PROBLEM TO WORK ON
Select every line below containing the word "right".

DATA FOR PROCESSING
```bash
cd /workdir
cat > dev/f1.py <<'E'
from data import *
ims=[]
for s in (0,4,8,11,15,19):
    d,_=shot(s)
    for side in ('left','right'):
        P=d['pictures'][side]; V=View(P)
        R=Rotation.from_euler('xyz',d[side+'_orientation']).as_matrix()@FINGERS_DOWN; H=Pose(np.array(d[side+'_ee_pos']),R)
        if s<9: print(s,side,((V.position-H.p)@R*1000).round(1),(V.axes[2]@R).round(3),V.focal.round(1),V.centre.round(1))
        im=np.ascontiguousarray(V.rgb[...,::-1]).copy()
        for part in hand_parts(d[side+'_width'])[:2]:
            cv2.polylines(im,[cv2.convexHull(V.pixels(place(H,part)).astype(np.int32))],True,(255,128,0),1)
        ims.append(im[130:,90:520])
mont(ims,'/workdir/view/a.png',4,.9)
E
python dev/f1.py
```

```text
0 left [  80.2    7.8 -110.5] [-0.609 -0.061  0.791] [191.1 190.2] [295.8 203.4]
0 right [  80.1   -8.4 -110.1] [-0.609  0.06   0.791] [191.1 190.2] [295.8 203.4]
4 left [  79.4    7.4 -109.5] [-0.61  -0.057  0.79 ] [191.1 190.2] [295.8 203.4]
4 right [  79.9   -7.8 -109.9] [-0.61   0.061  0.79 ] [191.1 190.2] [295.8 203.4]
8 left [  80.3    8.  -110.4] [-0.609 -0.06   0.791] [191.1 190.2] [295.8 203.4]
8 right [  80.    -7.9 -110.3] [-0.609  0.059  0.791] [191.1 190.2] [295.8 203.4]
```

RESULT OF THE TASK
    for side in ('left','right'):
0 right [  80.1   -8.4 -110.1] [-0.609  0.06   0.791] [191.1 190.2] [295.8 203.4]
4 right [  79.9   -7.8 -109.9] [-0.61   0.061  0.79 ] [191.1 190.2] [295.8 203.4]
8 right [  80.    -7.9 -110.3] [-0.609  0.059  0.791] [191.1 190.2] [295.8 203.4]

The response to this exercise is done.